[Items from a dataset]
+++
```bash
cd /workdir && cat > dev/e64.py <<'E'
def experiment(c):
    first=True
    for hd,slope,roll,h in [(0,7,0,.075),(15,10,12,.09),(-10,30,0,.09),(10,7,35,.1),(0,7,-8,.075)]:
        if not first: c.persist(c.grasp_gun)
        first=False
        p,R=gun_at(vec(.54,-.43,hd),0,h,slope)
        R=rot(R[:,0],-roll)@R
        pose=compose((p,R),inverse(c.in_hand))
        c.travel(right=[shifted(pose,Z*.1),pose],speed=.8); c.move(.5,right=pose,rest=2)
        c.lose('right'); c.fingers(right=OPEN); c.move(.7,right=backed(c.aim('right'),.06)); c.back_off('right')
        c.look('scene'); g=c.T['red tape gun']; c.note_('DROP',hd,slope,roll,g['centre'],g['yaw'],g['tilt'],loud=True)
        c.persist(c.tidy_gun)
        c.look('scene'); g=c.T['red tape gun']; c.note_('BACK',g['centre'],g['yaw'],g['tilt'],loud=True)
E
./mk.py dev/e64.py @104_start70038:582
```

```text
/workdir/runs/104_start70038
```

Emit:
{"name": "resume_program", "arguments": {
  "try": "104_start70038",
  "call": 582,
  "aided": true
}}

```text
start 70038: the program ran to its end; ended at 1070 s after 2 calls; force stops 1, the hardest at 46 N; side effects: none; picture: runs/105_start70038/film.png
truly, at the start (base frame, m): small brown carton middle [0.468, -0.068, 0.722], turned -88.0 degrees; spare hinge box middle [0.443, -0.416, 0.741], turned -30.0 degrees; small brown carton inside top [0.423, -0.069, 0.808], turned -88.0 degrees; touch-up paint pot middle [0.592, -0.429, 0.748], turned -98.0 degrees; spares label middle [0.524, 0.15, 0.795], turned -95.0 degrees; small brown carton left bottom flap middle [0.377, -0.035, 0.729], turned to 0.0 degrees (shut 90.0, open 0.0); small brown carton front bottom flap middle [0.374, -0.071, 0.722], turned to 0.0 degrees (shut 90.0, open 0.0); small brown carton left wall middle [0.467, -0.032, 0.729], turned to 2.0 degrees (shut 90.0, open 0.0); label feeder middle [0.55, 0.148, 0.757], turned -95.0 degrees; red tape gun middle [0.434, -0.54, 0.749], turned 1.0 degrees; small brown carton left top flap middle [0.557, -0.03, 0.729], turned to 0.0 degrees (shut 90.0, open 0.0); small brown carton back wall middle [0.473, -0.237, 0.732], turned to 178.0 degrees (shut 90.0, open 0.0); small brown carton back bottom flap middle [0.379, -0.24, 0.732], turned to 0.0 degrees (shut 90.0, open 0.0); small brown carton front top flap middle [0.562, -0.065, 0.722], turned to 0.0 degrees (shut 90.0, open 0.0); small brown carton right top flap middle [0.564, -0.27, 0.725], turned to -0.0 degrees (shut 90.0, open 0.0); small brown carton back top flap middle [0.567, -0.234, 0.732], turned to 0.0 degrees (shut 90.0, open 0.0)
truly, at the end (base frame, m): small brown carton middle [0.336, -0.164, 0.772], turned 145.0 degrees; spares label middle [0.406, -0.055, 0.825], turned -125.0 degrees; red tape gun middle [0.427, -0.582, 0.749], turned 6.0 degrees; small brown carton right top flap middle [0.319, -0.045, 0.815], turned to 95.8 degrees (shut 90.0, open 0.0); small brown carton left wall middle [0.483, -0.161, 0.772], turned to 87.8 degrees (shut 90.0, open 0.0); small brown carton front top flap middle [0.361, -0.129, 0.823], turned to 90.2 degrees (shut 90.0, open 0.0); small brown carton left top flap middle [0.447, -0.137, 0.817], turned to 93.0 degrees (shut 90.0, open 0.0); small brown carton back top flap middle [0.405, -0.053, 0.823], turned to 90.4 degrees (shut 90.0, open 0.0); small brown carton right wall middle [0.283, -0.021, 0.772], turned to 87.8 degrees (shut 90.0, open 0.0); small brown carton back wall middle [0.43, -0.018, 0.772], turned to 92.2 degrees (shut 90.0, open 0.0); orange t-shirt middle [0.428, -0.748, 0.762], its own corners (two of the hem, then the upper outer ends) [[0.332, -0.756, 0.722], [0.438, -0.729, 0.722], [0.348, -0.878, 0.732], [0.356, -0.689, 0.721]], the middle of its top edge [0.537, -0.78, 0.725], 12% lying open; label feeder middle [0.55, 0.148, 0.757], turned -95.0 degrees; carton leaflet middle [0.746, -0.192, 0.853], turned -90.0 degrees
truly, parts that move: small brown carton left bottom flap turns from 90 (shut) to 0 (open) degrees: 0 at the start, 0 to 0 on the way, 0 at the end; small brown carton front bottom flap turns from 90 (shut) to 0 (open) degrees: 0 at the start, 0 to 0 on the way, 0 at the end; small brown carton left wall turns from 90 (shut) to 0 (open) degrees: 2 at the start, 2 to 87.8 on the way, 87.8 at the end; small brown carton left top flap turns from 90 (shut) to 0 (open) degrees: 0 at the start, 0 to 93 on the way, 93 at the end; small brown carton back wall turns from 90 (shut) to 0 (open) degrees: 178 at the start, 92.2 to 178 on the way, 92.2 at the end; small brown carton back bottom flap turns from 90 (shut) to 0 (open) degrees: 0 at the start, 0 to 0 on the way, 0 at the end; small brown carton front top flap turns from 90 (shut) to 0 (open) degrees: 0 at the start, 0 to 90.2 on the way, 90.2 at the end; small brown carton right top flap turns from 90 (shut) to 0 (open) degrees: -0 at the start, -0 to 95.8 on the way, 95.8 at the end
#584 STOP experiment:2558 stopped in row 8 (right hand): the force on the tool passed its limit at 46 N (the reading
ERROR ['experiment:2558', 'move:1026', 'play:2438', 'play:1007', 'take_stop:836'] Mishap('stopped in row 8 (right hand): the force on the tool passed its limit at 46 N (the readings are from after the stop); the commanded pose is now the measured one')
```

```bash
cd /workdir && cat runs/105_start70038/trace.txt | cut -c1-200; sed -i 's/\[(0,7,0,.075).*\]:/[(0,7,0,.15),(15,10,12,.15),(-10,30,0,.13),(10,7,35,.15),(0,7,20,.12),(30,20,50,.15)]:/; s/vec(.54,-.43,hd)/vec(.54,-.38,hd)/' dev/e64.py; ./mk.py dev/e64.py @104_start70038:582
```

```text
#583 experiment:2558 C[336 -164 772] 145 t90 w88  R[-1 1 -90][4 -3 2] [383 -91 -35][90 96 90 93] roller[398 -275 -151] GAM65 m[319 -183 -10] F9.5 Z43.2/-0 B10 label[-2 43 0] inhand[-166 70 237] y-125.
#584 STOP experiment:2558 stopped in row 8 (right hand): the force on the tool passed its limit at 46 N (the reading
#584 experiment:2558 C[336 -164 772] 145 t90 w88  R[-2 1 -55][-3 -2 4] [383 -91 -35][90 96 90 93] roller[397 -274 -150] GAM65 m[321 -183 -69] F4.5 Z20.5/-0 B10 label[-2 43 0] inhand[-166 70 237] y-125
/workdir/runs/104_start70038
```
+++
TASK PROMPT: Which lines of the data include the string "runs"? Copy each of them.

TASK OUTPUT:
/workdir/runs/104_start70038
start 70038: the program ran to its end; ended at 1070 s after 2 calls; force stops 1, the hardest at 46 N; side effects: none; picture: runs/105_start70038/film.png
cd /workdir && cat runs/105_start70038/trace.txt | cut -c1-200; sed -i 's/\[(0,7,0,.075).*\]:/[(0,7,0,.15),(15,10,12,.15),(-10,30,0,.13),(10,7,35,.15),(0,7,20,.12),(30,20,50,.15)]:/; s/vec(.54,-.43,hd)/vec(.54,-.38,hd)/' dev/e64.py; ./mk.py dev/e64.py @104_start70038:582
/workdir/runs/104_start70038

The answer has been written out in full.